As I crouched behind the hedge, I heard voices approaching on the other side of it. At last fortune had befriended me. The person speaking at the moment was Miss Jillgall; and the person who answered her was Philip.

“I am afraid, dear Mr. Philip, you don’t quite understand my sweet Euneece. Honourable, high minded, delicate in her feelings, and, oh, so unselfish! I don’t want to alarm you, but when she hears you have been deceiving Helena — ”

“Upon my word, Miss Jillgall, you are so provoking! I have not been deceiving Helena. Haven’t I told you what discouraging answers I got, when I went to see the Governor? Haven’t I shown you Eunice’s reply to my letter? You can’t have forgotten it already?”

“Oh, yes, I have. Why should I remember it? Don’t I know poor Euneece was in your mind, all the time?”

“You’re wrong again! Eunice was not in my mind all the time. I was hurt — I was offended by the cruel manner in which she had treated me. And what was the consequence? So far was I from deceiving Helena — she rose in my estimation by comparison with her sister.”

“Oh, come, come, Mr. Philip! that won’t do. Helena rising in anybody’s estimation? Ha! ha! ha!”

“Laugh as much as you like, Miss Jillgall, you won’t laugh away the facts. Helena loved me; Helena was true to me. Don’t be hard on a poor fellow who is half distracted. What a man finds he can do on one day, he finds he can’t do on another. Try to understand that a change does sometimes come over one’s feelings.”

“Bless my soul, Mr. Philip, that’s just what I have been understanding all the time! I know your mind as well as you know it yourself. You can’t forget my sweet Euneece.”

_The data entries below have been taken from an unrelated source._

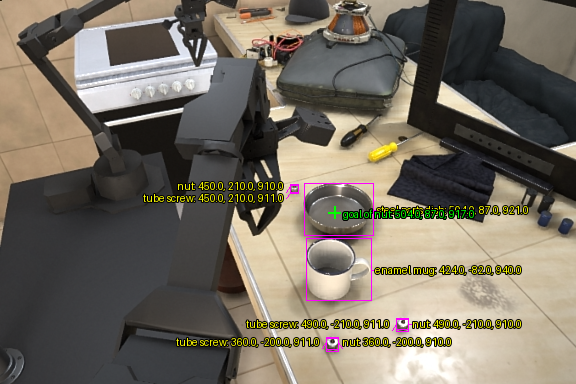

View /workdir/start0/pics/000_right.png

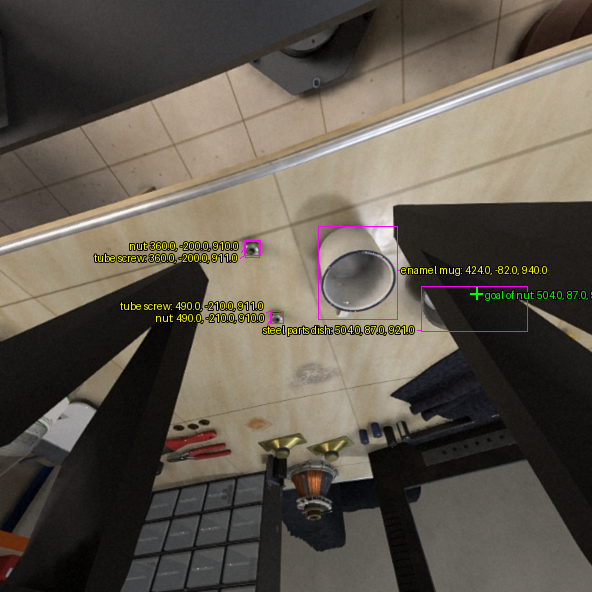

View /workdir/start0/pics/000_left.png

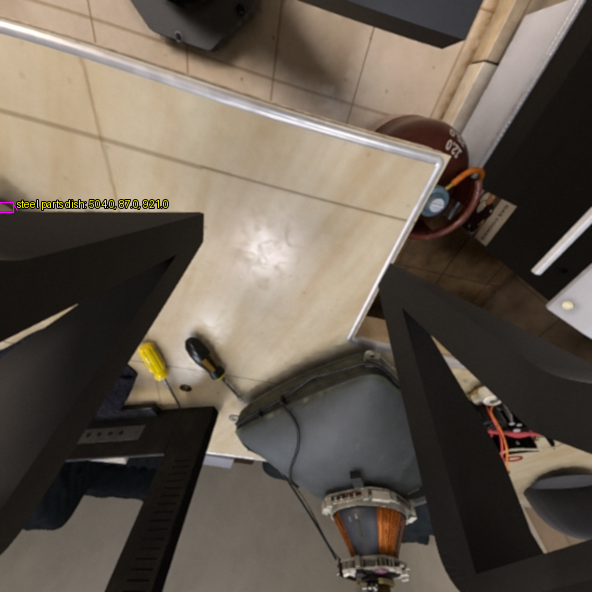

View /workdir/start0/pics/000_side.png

“I tell you I tried to forget her! On my word of honour as a gentleman, I tried to forget her, in justice to Helena. Is it my fault that I failed? Eunice was in my mind, as you said just now. Oh, my friend — for you are my friend, I am sure — persuade her to see me, if it’s only for a minute!”

(Was there ever a man’s mind in such a state of confusion as this! First, I rise in his precious estimation, and Eunice drops. Then Eunice rises, and I drop. Idiot! Mischievous idiot! Even Selina seemed to be disgusted with him, when she spoke next.)

“Mr. Philip, you are hard and unreasonable. I have tried to persuade her, and I have made my darling cry. Nothing you can say will induce me to distress her again. Go back, you very undetermined man — go back to your Helena.”

“Too late.”

“Nonsense!”

“I say too late. If I could have married Helena when I first went to stay in the house, I might have faced the sacrifice. As it is, I can’t endure her; and (I tell you this in confidence) she has herself to thank for what has happened.”